KAGAKU KOGAKU RONBUNSHU Current issue

Development of a Model for Calculating the Solubility of Organically Modified Nanoparticles in Organic Solvents

In a previous study published in Chemical Engineering Research and Design (Ota et al., 2018), a theoretical model for predicting the solubility of solid solutes in supercritical carbon dioxide was proposed. In this work, the model was extended to predict the solubility of organically modified inorganic nanoparticles (HNPs) in organic solvents at atmospheric pressure. The results showed that the solubility of decanoic-acid-modified ceria particles (C10CeO₂) were successfully predicted using the reduced critical properties of the pure solvent.

Investigation of High Loading and Evaluation of Sustained-Release Behavior of Polyurea Microcapsules Immobilizing Aluminum Nitrate

In this study, polyurea microcapsules immobilizing aluminum nitrate were prepared and characterized with the aim of applying them as materials that impart self-healing functionality to anticorrosion coatings. During the corrosion process of metals, anodes and cathodes are generated, causing localized pH changes on the surface of the metal substrate. Therefore, the sustained-release behavior of aluminum nitrate in response to environmental pH changes was evaluated.
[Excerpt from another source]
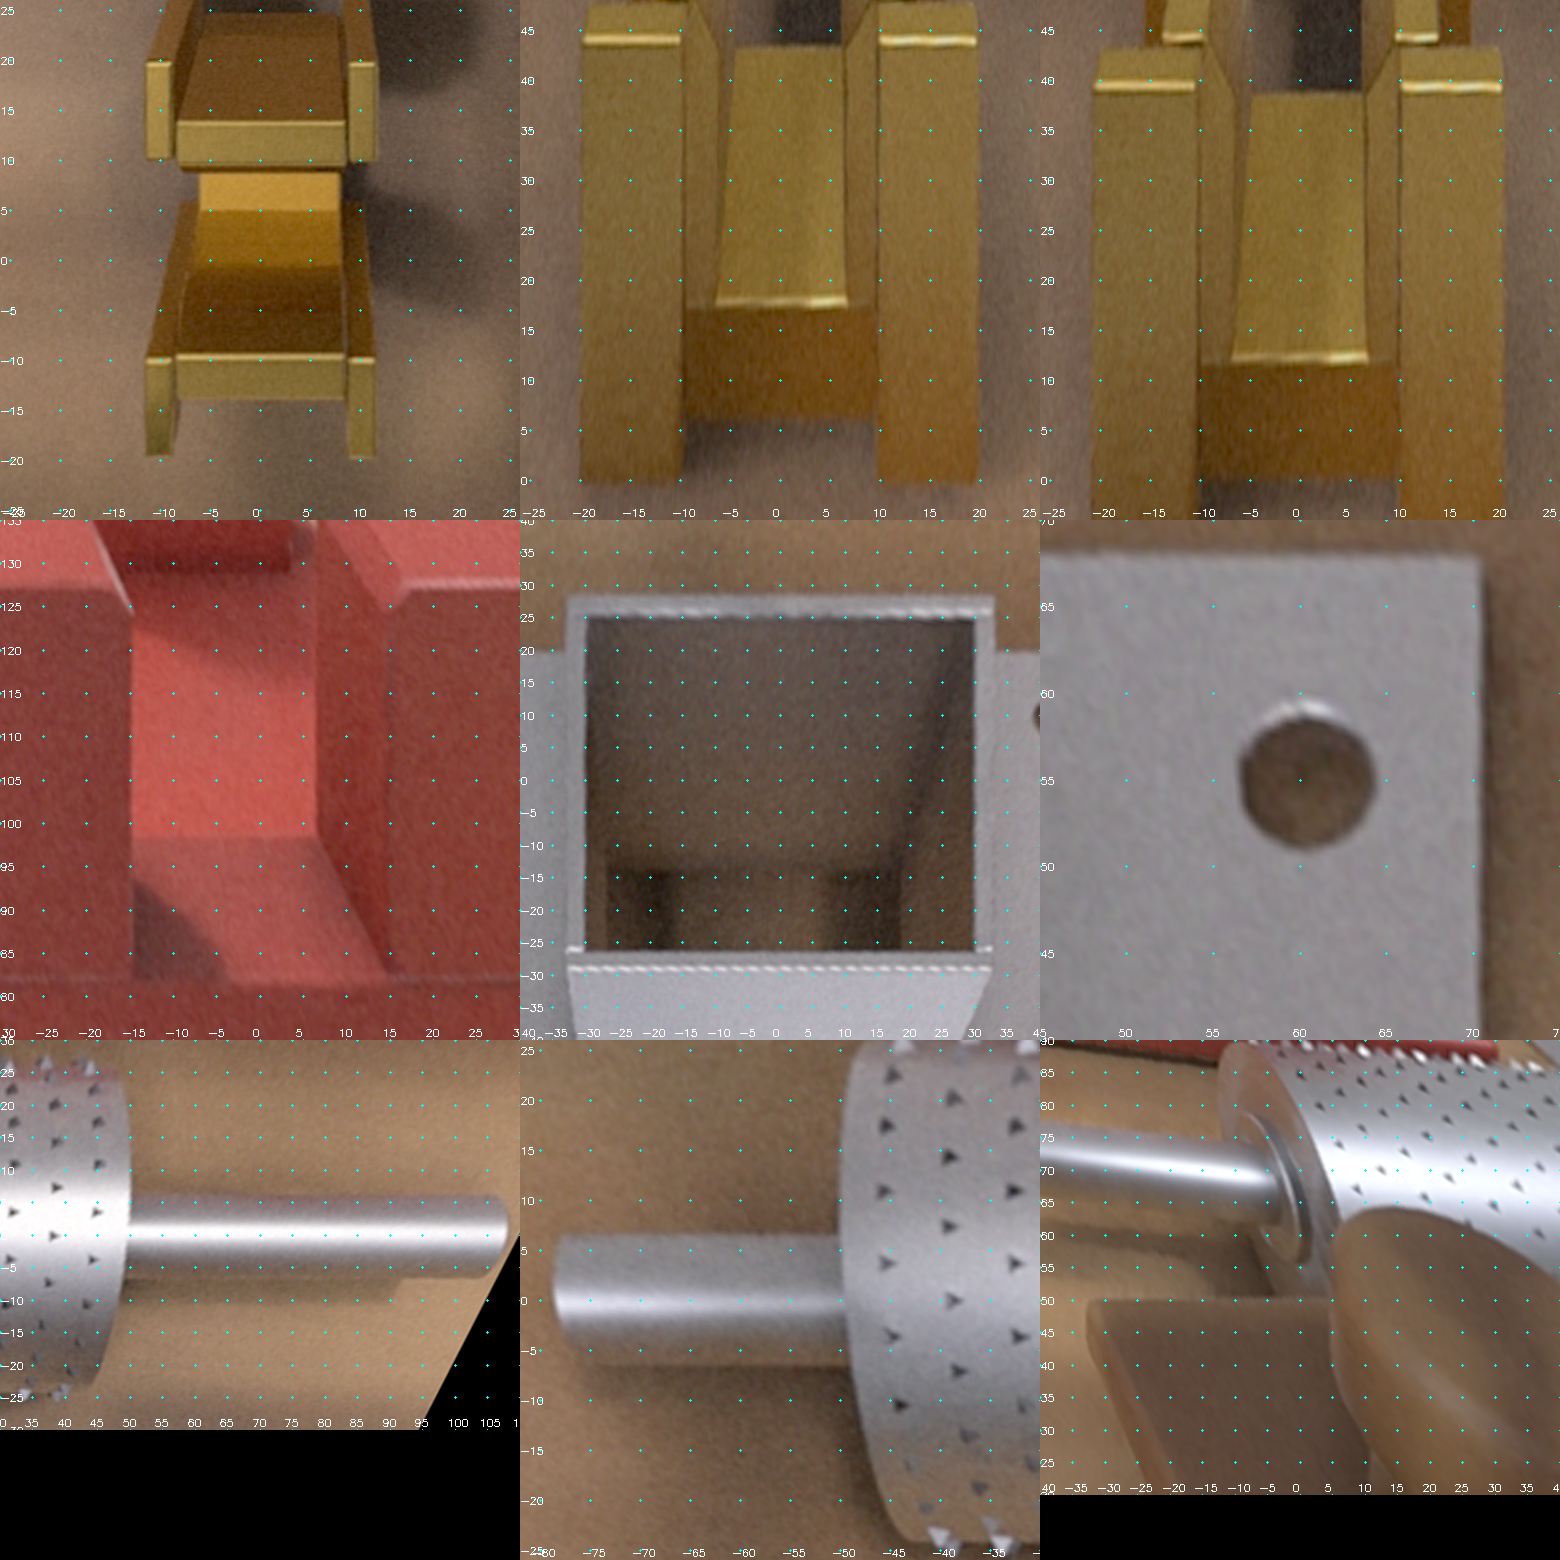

Examination of the theoretical loading of aluminum nitrate revealed that a theoretical loading of 2.36% resulted in the highest encapsulation efficiency. Furthermore, the prepared microcapsules exhibited different sustained-release behaviors of aluminum nitrate depending on changes in environmental pH.

Effect of Hydrophilic Binder on Performance of Porous Carbon Electrode of Enzymatic Biofuel Cell

In this study, a microporous carbon electrode with polyvinyl alcohol (PVA), a hydrophilic binder, was prepared as enzyme immobilization electrodes of biofuel cells. Furthermore, the effect of PVA content on the electrode structure and its performance was evaluated based on electrochemical measurements. According to the analysis of particle-size distribution, the PVA content in the electrode slurry is preferably set more than 10 wt% to improve the dispersibility of carbon particles. The authors investigated the impregnation of electrolytic solution and the reaction characteristics of the microporous carbon electrode using cyclic voltammetry. It was found that an increase in PVA content induces its coverage on the electrode surface, resulting in inhibiting the reactant supply to reaction sites. When used as enzyme-immobilized electrode of lactate biofuel cells, the addition of 15 wt% PVA derives the optimum electrode performance.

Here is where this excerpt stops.